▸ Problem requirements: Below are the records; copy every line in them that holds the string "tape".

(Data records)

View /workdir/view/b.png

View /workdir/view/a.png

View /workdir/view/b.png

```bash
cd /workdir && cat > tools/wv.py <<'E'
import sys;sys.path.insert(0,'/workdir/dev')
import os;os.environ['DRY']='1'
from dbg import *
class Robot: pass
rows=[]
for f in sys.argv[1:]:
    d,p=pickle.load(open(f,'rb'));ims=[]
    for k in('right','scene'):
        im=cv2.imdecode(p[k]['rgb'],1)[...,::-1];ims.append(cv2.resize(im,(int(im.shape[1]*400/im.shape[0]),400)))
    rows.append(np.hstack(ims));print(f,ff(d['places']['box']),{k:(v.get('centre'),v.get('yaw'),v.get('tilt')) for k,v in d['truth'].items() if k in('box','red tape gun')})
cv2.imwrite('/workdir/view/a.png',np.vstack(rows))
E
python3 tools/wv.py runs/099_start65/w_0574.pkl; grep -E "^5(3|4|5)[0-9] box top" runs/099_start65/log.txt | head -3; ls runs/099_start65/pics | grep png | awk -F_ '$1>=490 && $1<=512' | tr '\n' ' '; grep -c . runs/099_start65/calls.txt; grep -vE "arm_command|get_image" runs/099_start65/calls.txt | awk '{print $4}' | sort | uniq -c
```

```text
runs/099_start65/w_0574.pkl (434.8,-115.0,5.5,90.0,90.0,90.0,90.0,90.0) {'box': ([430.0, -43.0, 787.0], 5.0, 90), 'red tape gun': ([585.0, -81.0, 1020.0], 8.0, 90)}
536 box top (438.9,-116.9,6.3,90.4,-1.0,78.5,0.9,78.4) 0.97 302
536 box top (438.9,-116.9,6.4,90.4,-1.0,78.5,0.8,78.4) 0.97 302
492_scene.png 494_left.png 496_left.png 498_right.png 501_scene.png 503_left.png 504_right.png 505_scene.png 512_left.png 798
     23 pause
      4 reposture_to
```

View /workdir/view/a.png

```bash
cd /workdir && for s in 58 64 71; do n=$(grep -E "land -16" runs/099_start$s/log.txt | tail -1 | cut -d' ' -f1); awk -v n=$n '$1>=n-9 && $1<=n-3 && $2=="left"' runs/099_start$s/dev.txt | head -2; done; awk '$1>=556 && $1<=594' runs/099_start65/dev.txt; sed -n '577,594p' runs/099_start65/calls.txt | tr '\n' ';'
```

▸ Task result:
    rows.append(np.hstack(ims));print(f,ff(d['places']['box']),{k:(v.get('centre'),v.get('yaw'),v.get('tilt')) for k,v in d['truth'].items() if k in('box','red tape gun')})
runs/099_start65/w_0574.pkl (434.8,-115.0,5.5,90.0,90.0,90.0,90.0,90.0) {'box': ([430.0, -43.0, 787.0], 5.0, 90), 'red tape gun': ([585.0, -81.0, 1020.0], 8.0, 90)}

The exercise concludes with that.